2016-08-28 Thread Amir E. Aharoni
I agree with pretty much all that Bob says here, except one important
point: This is probably correct for Wikipedia in English, and maybe a few
other very big languages.

A rarely remembered fact: most people don't know English.

In other languages there's much work to do in writing articles on math,
history, geography, medicine and what not (and dictionaries and textbooks
and public domain works), but a lot of potential people who would do it
fall into two categories:

1. People who know English and can read the English Wikipedia article and
don't notice that an article in their language is missing.
2. People who don't know English and can neither translate from the English
Wikipedia nor other English-only sources.

The upcoming Task List feature in Content Translation (
https://phabricator.wikimedia.org/T96147 ) will try to address this by
giving people a more convenient way to see the gaps and fill them, although
it will be only a technical tool, which cannot solve everything by itself.
As Bob notes, targeted outreach to experts will be needed as well.

בתאריך 28 באוג׳ 2016 22:27,‏ "Bob Kosovsky"  כתב:

I've been active with Wikipedia since 2006. My impression (which
corresponds with data) is that 2008 was the year with the highest number of
editors on English Wikipedia. While it may sound good on paper, in some
ways it was a mess because of the frequency of vandalism. Nowadays I know
there are more automated techniques for detecting vandalism, but if you
want to increase the number of users just to make the stats look good,
you're going to get more dubious data into the encyclopedia as well as
frustration from editors who dislike spending their time on so much
maintenance (although I'm sure there are some editors who would jump at the
chance to make corrections all day).

I suspected from the outset of Wikipedia's creation that the project would
mirror the well-known "life cycle of email lists" as I've always believed
Wikipedia is a "social encyclopedia."  I feel this well-known meme
accurately reflect's Wikipedia's evolution so I repeat it here as a tool
from which to learn:

*1. Initial enthusiasm* (people introduce themselves, and gush a lot about
how wonderful it is to find kindred souls).
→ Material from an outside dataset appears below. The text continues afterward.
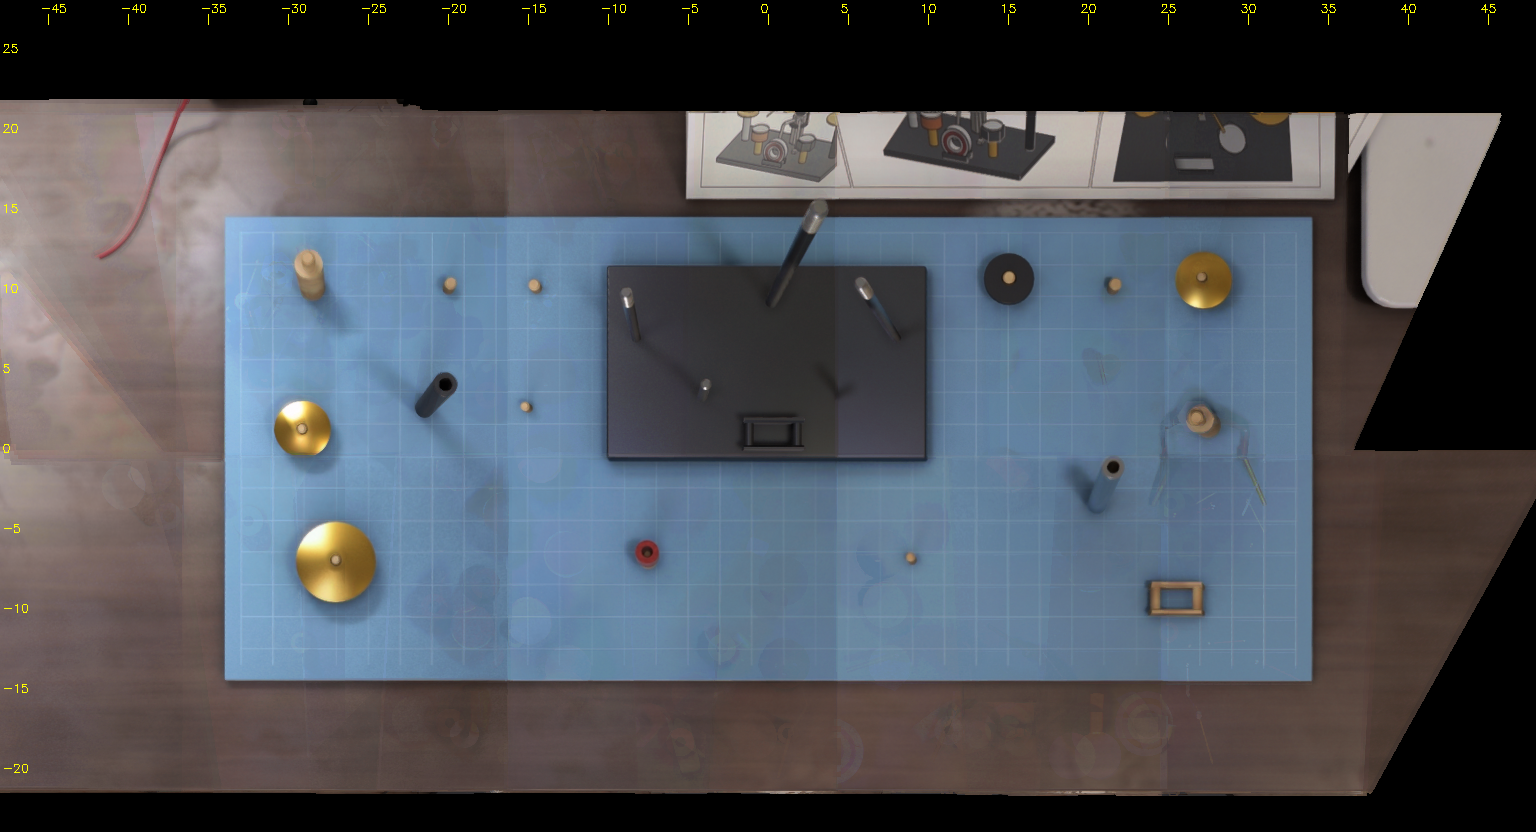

*2. Evangelism* (people moan about how few folks are posting to the list,
and brainstorm recruitment strategies).

*3. Growth* (more and more people join, more and more lengthy threads
develop, occasional off-topic threads pop up).

*4. Community* (lots of threads, some more relevant than others; lots of
information and advice is exchanged; experts help other experts as well as
less experienced colleagues; friendships develop; people tease each other;
newcomers are welcomed with generosity and patience; everyone -- newbie and
expert alike -- feels comfortable asking questions, suggesting answers, and
sharing opinions).

*5. Discomfort with diversity* (the number of messages increases
dramatically; not every thread is fascinating to every reader; people start
complaining about the signal-to-noise ratio; person 1 threatens to quit if
*other* people don't limit discussion to person 1's pet topic; person 2
agrees with person 1; person 3 tells 1 & 2 to lighten up; more bandwidth is
wasted complaining about off-topic threads than is used for the threads
themselves; everyone gets annoyed).

*6a. Smug complacency and stagnation* (the purists flame everyone who asks
an 'old' question or responds with humor to a serious post; newbies are
rebuffed; traffic drops to a doze-producing level of a few minor issues;
all interesting discussions happen by private email and are limited to a
few participants; the purists spend lots of time self-righteously
congratulating each other on keeping off-topic threads off the list).

*OR*

*6b. Maturity* (a few people quit in a huff; the rest of the participants
stay near stage 4, with stage 5 popping up briefly every few weeks; many
people wear out their second or third 'delete' key, but the list lives
contentedly ever after).


I feel Wikipedia is at stage 6 (both a and b). Unless there's a significant
change in functionality and design, the days of 2008 will never return, and
we should stop bothering to think it's possible to replicate them (because
their existence was due to the novelty of the project).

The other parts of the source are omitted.